Title VII forbids unfairness because of sex. It excludes not just any sex-conscious standards, but double standards. But Gorsuch’s theory of sex discrimination would rule out any policies that advert to sex, rather than only those sex-related policies that result in “disparate treatment of men and women” (Price Waterhouse v. Hopkins) under which individuals of one sex suffer “disadvantageous terms” that individuals of the other do not (Oncale). Gorsuch’s theory—“if changing the employee’s sex would have yielded a different choice by the employer”—entails asexuality and androgyny.

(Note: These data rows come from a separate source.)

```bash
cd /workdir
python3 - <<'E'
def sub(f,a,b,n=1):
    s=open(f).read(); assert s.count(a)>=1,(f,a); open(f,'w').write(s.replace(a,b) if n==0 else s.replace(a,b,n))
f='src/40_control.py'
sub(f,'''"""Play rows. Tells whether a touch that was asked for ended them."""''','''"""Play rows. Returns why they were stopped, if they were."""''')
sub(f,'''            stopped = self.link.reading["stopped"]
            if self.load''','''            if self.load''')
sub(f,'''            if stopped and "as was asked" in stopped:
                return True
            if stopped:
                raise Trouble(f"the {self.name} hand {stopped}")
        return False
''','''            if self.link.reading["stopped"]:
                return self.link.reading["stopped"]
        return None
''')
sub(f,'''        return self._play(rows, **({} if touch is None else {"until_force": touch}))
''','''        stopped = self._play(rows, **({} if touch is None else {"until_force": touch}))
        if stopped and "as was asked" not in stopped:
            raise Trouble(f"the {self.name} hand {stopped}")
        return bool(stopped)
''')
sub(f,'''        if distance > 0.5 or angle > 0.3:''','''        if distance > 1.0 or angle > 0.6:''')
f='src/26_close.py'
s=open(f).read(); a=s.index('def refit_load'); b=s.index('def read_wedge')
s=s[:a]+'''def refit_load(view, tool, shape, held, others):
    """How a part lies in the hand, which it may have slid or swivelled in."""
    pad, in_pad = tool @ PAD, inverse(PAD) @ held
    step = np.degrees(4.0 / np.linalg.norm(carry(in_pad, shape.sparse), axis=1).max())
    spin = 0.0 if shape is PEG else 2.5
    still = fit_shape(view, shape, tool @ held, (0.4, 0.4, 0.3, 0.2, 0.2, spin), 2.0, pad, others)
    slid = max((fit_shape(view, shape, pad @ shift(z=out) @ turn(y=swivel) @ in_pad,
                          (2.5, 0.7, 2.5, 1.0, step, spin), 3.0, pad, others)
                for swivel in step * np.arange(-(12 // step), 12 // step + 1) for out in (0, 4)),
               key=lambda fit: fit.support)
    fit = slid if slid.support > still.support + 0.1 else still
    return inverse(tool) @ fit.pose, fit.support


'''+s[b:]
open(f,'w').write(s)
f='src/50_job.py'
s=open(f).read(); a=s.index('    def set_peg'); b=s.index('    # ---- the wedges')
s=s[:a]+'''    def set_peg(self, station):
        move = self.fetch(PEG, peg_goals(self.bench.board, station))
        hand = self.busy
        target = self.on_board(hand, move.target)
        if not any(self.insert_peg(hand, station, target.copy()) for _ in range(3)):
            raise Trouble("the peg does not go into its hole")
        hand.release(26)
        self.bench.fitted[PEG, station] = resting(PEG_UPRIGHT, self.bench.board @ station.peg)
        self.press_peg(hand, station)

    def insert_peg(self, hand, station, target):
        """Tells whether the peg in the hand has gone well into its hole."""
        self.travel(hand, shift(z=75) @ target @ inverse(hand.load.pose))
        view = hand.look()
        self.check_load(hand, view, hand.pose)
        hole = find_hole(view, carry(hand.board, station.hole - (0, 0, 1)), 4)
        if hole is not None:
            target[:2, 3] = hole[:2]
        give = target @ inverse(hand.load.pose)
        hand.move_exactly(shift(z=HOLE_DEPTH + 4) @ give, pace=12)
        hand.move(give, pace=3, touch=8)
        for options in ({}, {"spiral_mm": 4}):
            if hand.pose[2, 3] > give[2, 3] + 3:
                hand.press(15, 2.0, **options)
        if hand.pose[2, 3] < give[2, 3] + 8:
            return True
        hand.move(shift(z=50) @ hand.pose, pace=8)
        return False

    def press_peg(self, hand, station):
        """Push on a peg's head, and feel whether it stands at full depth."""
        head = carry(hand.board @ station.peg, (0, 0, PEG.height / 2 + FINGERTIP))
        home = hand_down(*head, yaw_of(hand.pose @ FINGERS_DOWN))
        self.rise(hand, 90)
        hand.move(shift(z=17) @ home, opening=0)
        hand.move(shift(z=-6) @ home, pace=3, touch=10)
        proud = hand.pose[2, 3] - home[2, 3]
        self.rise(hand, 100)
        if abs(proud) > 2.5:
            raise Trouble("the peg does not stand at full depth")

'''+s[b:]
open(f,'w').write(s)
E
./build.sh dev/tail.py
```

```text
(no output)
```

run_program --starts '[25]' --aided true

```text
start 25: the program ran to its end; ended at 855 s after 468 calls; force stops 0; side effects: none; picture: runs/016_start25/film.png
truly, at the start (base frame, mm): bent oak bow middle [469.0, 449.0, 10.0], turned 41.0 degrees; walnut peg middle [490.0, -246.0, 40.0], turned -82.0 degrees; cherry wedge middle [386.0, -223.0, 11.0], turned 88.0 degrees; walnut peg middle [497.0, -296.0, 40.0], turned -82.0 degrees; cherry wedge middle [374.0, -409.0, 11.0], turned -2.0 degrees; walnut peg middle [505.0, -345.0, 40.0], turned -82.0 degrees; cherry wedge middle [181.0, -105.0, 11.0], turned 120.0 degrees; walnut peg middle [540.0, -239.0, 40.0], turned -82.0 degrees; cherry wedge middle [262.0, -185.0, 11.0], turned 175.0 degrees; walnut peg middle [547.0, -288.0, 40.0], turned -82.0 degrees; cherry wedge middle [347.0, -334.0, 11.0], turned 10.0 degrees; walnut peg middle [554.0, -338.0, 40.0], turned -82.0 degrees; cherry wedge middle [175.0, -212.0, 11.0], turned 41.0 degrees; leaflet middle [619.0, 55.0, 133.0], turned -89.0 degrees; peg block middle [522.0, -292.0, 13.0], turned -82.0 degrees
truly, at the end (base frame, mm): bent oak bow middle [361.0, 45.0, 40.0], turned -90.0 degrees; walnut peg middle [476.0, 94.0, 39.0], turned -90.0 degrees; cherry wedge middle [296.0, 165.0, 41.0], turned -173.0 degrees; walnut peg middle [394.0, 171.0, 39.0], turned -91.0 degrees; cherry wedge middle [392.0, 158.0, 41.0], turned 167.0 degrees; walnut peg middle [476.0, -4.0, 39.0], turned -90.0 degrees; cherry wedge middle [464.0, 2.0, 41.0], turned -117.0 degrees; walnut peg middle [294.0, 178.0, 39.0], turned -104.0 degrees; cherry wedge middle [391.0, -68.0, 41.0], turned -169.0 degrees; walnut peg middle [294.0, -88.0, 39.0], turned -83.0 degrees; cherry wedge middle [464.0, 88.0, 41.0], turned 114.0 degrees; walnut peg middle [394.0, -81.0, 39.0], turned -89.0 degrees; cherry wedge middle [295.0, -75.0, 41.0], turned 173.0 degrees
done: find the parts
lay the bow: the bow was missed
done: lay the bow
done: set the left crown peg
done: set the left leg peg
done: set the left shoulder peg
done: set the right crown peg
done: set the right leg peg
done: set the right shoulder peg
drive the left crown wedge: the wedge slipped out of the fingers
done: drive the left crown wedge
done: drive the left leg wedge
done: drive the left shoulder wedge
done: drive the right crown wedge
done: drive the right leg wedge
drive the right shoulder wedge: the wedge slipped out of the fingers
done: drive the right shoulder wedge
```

*** [Read on. The whole column is here. I reprint the conclusion, in part, below]***
So what should we do now? Gorsuch’s opinion more than once seems to invite Congress to exercise its role as a check and balance on the court. It strikes me that there are three paths forward.
First, Congress could clarify that when it uses the word “sex” in civil rights statutes it does not refer to sexual orientation and gender identity.
Second, Congress could provide robust religious liberty protections to ensure that this mistaken theory of sex discrimination does not harm the free exercise of religion.
Third, Congress could state that certain actions and decisions do not constitute “discrimination.” This would protect the ability of institutions to, for example, offer single-sex facilities and programs—think athletics—on the basis of biology rather than identity.
So, too, Congress could clarify that bans on sex discrimination do not require any institution to allow males to compete against females in athletics or use women-only locker-rooms and shelters. It could explicitly say that no physician has to engage in so-called gender-affirming care, and no individual or institution has to act in ways that undermine their conviction that marriage is the union of husband and wife.
Americans disagree about sex. That’s not news. How we manage these disagreements will be.